図1●ピュア・ストレージが今回発表した新しいオールフラッシュアレイ「Pure Storage FlashBlade」

 

flashblade

 

資料:ピュア・ストレージ社の公式資料より引用
https://www.purestorage.com/products/flashblade.html

オールフラッシュ以外を選ぶ理由は「もはやない」

先日国内で行われたFlashBladeの発表会で、ピュア・ストレージの製品事業部門バイスプレジデントであるマット・キックスモーラー氏は次のように語った。
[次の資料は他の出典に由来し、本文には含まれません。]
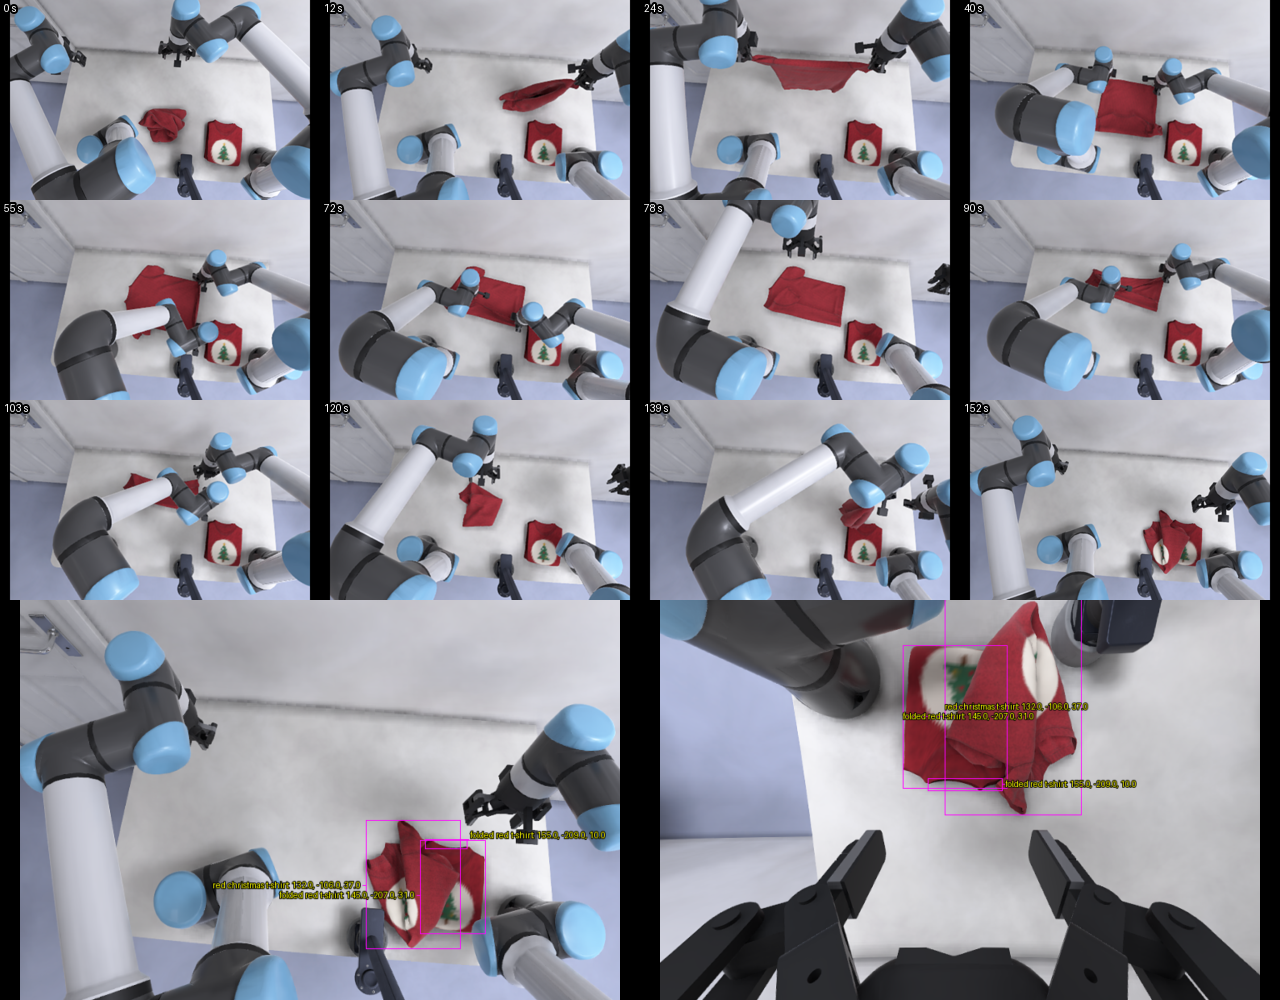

「ピュア・ストレージはユニークな企業です。オールフラッシュの技術でデータセンターを加速します。今回のFlashBladeの発表で、構造化データ、非構造化データの両方をサポートできるようになりました。ピュア・ストレージはすべてをオールフラッシュのモデルでやっています。そして、どのレンジの製品についても自分たちでゼロから開発しています。そうすることで、よりシンプルにしているのです。製品だけでなくビジネスモデルもシンプルで、管理もシンプルです。コンバージドインフラも、顧客の環境をシンプルにするためにやっています」

“システムをシンプルにする”、そのためにオールフラッシュということにピュア・ストレージはこだわっている。オールフラッシュの速さこそが、システムをシンプルにすることにつながるというわけだ。このことがミッドレンジ以下の市場でもっと理解されるようになれば、もはや新規に購入するストレージでオールフラッシュ以外を選択する理由はなくなるだろう。

今回発表されたFlashBladeの提供開始は「2016年後半」に予定されている。現時点ではベータ版の位置づけとなっており、アーリーアクセスプログラムで一部企業での利用がすでに始まっている。気になる価格は、正式な販売開始時までには明らかになる予定だ。「ギガバイト単価では1ドル未満」という発表を受け、実際にどこまで戦略的な価格を設定できるのか。ピュア・ストレージの今後の動きに期待して待ちたいところだ。